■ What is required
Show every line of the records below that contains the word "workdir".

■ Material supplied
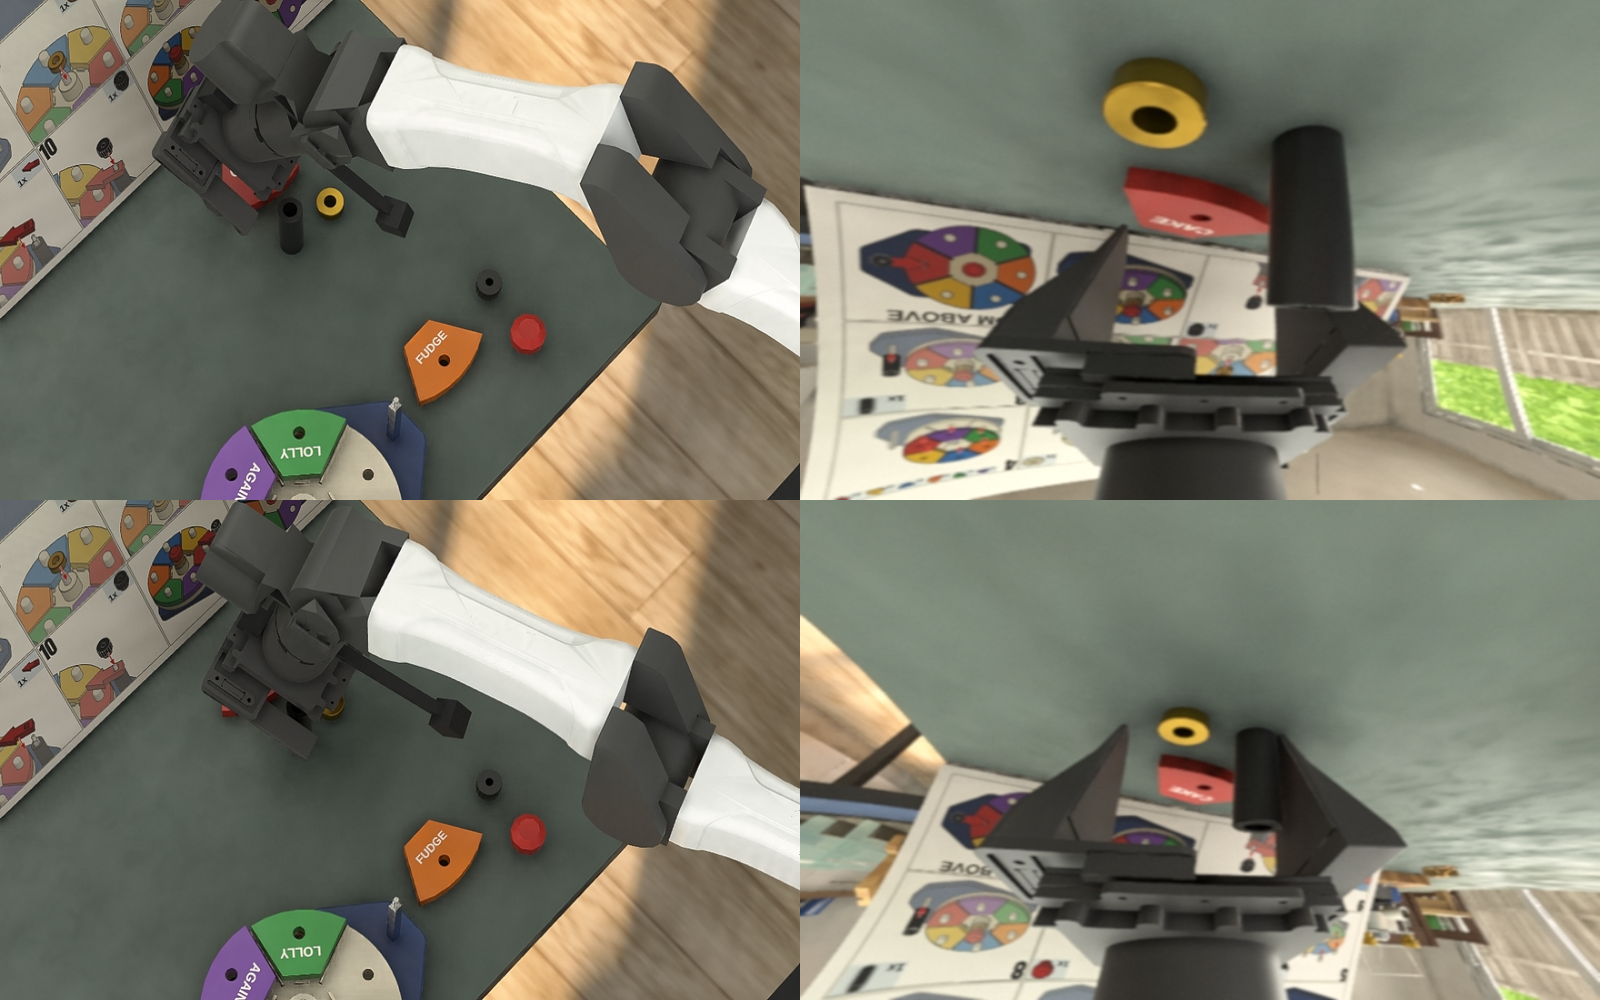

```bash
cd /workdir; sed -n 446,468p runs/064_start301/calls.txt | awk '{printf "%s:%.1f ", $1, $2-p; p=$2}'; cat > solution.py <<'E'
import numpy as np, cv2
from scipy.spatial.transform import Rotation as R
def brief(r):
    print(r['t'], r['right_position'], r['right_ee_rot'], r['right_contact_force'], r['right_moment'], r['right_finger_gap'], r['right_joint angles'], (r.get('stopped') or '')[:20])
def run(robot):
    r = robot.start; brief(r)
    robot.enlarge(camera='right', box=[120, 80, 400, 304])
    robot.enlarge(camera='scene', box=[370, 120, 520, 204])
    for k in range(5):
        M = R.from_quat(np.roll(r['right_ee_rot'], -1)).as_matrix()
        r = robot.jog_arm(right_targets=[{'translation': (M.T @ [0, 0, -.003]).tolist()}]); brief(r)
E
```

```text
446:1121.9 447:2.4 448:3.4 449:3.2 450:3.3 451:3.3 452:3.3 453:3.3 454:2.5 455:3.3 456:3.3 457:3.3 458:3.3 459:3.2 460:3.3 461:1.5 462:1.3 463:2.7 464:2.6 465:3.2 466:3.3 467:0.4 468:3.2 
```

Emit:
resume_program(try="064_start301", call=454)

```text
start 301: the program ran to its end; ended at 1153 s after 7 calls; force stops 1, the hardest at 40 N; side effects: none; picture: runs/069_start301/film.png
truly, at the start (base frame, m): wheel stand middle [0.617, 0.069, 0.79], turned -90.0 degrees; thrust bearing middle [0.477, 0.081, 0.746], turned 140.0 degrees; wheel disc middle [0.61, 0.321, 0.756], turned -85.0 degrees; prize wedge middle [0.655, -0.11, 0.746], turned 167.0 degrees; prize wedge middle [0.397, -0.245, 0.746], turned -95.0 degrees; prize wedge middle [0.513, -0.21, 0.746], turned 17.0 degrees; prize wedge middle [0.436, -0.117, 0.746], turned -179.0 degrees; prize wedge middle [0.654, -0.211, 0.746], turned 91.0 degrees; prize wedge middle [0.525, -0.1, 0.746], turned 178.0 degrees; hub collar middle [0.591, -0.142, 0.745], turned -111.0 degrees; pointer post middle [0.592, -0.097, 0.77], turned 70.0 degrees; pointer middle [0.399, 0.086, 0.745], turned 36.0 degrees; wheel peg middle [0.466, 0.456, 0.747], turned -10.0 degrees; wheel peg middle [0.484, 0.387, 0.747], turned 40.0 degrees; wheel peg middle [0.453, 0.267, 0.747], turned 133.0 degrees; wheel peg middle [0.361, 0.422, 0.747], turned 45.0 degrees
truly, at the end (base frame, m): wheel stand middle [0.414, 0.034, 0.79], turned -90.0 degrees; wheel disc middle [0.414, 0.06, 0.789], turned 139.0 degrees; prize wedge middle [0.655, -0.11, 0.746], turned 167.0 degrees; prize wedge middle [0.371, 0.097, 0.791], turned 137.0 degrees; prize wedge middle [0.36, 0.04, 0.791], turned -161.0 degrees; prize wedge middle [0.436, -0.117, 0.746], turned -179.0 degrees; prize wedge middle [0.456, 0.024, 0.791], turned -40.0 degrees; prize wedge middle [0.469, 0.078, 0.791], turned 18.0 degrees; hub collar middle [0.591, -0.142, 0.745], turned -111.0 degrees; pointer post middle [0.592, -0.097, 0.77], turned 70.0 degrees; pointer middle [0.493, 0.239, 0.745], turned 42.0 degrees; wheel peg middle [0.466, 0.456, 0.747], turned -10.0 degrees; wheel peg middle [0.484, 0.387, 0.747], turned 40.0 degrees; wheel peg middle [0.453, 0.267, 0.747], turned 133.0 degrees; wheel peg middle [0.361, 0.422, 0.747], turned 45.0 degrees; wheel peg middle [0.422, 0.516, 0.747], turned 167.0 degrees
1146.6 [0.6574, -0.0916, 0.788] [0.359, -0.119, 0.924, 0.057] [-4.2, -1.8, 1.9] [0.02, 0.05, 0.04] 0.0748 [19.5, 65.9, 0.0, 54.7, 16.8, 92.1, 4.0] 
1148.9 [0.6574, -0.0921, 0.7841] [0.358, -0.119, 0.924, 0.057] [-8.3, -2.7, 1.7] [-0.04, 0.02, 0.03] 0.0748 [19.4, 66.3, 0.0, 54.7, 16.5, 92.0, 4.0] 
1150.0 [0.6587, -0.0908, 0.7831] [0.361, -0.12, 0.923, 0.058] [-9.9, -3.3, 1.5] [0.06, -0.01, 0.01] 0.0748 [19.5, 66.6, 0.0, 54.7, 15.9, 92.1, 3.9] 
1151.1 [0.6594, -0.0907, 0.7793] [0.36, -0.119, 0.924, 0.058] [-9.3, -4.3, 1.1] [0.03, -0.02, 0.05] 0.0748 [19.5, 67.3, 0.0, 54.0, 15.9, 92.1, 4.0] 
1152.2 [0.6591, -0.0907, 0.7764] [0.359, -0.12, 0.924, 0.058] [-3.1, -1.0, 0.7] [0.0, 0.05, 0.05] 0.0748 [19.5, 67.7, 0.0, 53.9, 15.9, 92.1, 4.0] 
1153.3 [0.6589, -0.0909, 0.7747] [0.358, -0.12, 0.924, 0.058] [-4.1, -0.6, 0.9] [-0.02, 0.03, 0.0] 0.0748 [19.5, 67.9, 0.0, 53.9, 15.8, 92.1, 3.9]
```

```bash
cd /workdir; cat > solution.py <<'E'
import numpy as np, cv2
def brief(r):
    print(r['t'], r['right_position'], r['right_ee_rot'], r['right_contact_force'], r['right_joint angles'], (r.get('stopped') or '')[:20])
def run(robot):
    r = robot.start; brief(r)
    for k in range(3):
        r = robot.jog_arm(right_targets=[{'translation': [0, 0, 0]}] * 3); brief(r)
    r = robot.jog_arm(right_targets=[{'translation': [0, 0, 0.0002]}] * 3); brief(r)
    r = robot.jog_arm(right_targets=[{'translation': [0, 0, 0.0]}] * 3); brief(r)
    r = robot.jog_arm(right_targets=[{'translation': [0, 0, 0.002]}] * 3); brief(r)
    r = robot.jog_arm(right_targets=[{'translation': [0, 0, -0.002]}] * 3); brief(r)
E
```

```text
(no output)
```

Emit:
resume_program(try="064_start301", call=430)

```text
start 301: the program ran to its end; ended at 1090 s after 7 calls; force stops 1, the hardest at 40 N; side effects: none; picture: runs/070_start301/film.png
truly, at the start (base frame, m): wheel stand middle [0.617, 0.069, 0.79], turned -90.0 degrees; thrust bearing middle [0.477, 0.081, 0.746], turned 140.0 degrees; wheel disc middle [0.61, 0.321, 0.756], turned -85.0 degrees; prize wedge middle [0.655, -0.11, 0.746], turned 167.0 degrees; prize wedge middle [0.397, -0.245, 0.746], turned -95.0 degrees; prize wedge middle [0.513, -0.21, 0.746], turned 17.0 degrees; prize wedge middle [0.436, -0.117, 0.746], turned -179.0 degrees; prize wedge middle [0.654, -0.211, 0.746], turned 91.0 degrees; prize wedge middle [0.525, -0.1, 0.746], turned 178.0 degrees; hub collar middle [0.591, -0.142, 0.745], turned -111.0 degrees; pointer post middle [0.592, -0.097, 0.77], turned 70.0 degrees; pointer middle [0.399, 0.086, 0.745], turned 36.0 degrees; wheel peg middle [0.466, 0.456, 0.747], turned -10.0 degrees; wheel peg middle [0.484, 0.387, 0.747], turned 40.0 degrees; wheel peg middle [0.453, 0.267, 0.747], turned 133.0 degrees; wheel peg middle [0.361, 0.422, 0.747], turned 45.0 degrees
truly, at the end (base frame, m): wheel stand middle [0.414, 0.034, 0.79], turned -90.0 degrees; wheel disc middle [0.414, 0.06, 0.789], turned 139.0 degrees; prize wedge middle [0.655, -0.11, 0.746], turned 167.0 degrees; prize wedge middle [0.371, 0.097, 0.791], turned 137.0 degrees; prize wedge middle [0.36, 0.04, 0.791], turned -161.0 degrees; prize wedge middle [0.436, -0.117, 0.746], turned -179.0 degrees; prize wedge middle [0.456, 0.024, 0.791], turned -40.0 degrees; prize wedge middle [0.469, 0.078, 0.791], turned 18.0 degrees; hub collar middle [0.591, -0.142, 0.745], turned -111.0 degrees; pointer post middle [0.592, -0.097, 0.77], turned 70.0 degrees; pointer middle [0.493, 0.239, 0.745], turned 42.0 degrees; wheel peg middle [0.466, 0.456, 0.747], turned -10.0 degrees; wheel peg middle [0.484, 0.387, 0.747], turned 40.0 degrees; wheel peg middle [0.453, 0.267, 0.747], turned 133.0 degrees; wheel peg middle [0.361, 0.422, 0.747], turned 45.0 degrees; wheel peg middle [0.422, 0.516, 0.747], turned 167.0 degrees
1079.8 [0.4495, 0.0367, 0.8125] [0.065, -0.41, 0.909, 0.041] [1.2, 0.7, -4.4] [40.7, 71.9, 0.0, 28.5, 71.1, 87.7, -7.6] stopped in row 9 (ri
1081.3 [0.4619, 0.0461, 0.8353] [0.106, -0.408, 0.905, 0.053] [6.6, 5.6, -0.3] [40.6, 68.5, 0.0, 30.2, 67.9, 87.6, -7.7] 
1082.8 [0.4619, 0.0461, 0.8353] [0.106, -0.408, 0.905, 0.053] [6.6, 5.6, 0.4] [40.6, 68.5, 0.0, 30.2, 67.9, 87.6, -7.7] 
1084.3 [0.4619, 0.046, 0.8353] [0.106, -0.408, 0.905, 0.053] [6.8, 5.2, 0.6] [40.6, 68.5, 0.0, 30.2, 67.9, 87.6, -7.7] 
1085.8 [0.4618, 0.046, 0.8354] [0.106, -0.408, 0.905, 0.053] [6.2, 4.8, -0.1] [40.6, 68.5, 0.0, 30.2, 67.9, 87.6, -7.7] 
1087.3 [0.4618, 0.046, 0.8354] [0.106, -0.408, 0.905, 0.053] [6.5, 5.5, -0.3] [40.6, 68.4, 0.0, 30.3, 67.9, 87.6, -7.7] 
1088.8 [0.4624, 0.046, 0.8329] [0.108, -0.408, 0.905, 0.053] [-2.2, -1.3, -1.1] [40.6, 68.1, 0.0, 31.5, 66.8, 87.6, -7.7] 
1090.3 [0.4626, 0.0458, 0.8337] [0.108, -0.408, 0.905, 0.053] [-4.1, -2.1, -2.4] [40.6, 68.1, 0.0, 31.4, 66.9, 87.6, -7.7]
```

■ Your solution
cd /workdir; sed -n 446,468p runs/064_start301/calls.txt | awk '{printf "%s:%.1f ", $1, $2-p; p=$2}'; cat > solution.py <<'E'
cd /workdir; cat > solution.py <<'E'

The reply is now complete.